Joint Memorial Day event a deception
Opinion: While in past years I argued Israeli-Palestinian Memorial Day ceremony is about peace, reconciliation, organizers Combatants for Peace recently expressed support for 'right of return,' a fantasy intended to deny Israel's right to exist as a Jewish, democratic state, not promote peace
Two years ago, I sent an open letter to the defense minister and asked that he allow entry to Palestinians wishing to take part in the joint Israeli-Palestinian Memorial Day Ceremony. I wrote that among the Left, there are two different modes of action. There are those who seek to constantly demonize the State of Israel; they travel the world portraying Israelis as monsters.
The second category, the Combatants for Peace who organize the annual joint ceremony, operate very differently, I wrote. They are seeking a humane common denominator. It is understandable that people find a problem with comparing the killers to the victims, but nevertheless, the very fact that the joint ceremony takes place indicates a desire to oppose violence and prefer reconciliation, peace and hope.
Last year, I sent a similar letter to the defense minister, who issued a similar order blocking entry to Palestinian participants, before it was overturned by the High Court.
But something has changed. The decision taken several days ago to prevent entry for Palestinians seeking to participate in the ceremony was correct and justified. With all due respect, the High Court need not interfere in every decision it does not agree with.
Why am I saying that the government was correct in its decision? Because six months ago, Combatants for Peace activists published an advertisement that was pure propaganda for the fantasy that is the Palestinian "right of return."
There is no such right, tens of millions of people became refugees in the last century, as a result of the collapse of empires and population exchanges following the establishment of ethnic nation states. After a few years, they ceased being refugees. Those tens of millions never had a "right of return." Only the leaders of Arab states refused every option to rehabilitate refugees by insisting on eternalizing the problem.
The moment the refugee problem came into being, the demand for their return was not for the sake of peace but rather for the sake of the destruction of Israel. Already in October of 1949, the Egyptian foreign minister Muhamad Salah a-Din declared: "The demand for refugees to return is a demand to liquidate Israel."
Egyptian president Gamal Abdel Nasser said in 1960: "If the refugees return to Israel, that will be the end of Israel." In 1988, Saker Habash, senior adviser to PLO chairman Yasser Arafat, said: For us, the matter of the refugees is the trump card for the purpose of eliminating Israel." I can go on.

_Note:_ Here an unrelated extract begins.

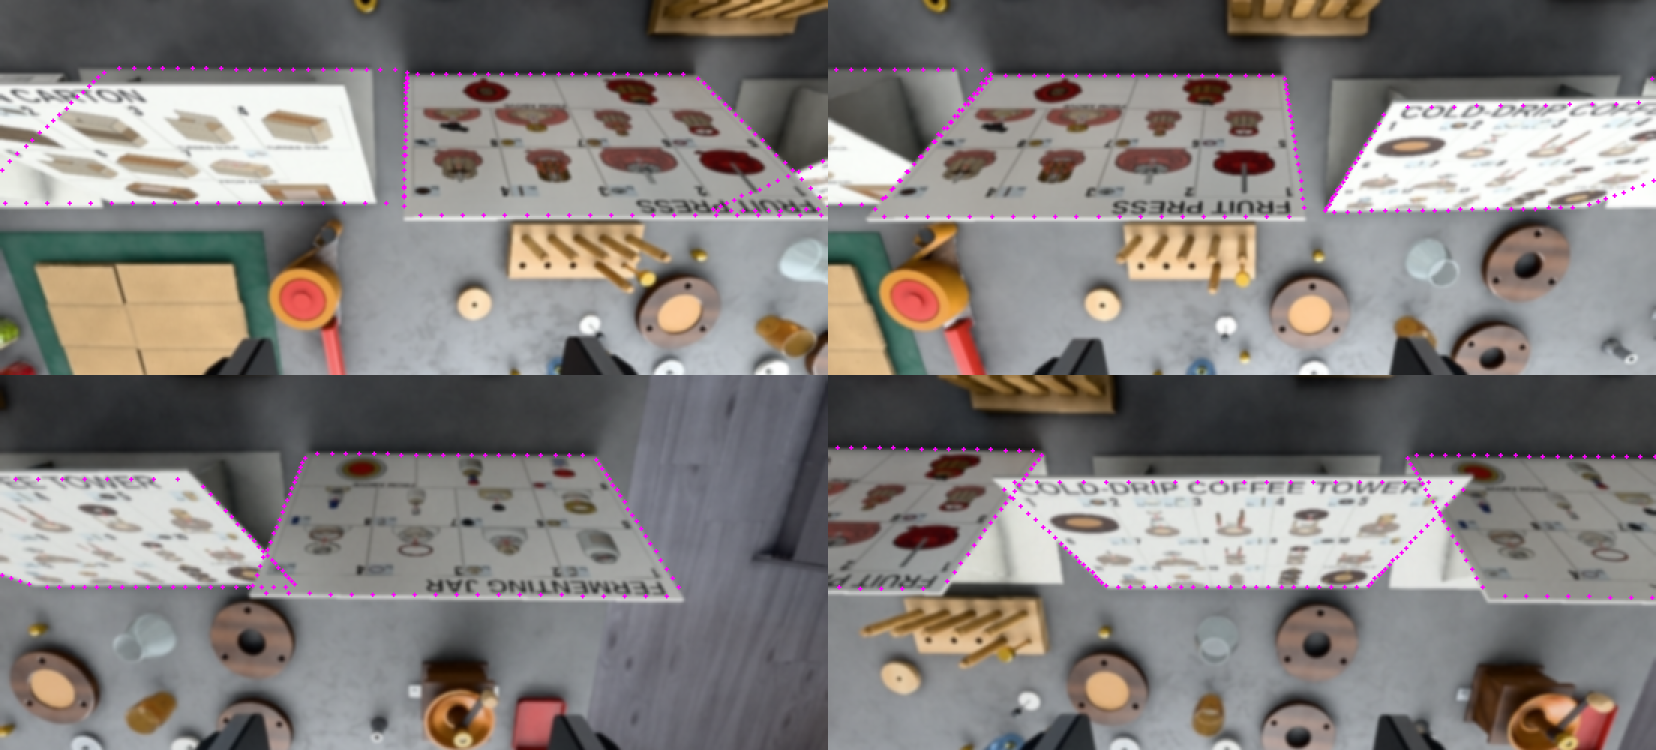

In recent decades, the Palestinians were repeatedly offered options for the establishment of a state on 95% of the territories (the West Bank and Gaza). They rebuffed all offers. The main issue was not the settlements but the Palestinians demand for the "right of return."
The theme repeats itself: as former chairman of Fatah's central committee Farouk Kaddoumi said in 2002: "the right of return for refugees to Jaffa and Haifa is more important than a state." Palestinian stubbornness against recognizing the idea of two states for two peoples is based on the fact that such an acknowledgement will prevent a mass return of refugees, explicitly or implicitly.
In order to advance a peace agreement, the peace camp should have not only pressured the government against building outside of major settlement blocs, but also declare to the Palestinians that the demand for the right of return is a demand for national suicide. It will not happen.
But when a group like the Combatants for Peace adopts the rejectionist Arab and Palestinian stance and encourages the demand for the "right of return," it is not advancing the cause of peace but rather of rejectionism. They are adopting the stance of those who seek to destroy.
They are not fighting for freedom, independence or an end to the "occupation," but against the very existence of the State of Israel. If the IDF imposes a general curfew on the West Bank for Memorial Day and Independence Day, there is no need to make allowances specifically for those serving an anti-Israel campaign.
Most Israeli leftists support compromise, reconciliation and two states for to peoples. They do not support the fantasy of destroying Israel through demanding the "right of return." The Left-wing Meretz Party also opposes the "right of return."
The moment the organization behind the joint Memorial Day Ceremony openly declares its support for a demand intended to deny the right of Israel to exist as a Jewish and democratic state — it has crossed a line.
The joint ceremony is a deception. The High Court should only interfere in unique cases involving violations of fundamental rights. This is not the case. The ceremony does not deserve support, not of leftists nor of the High Court.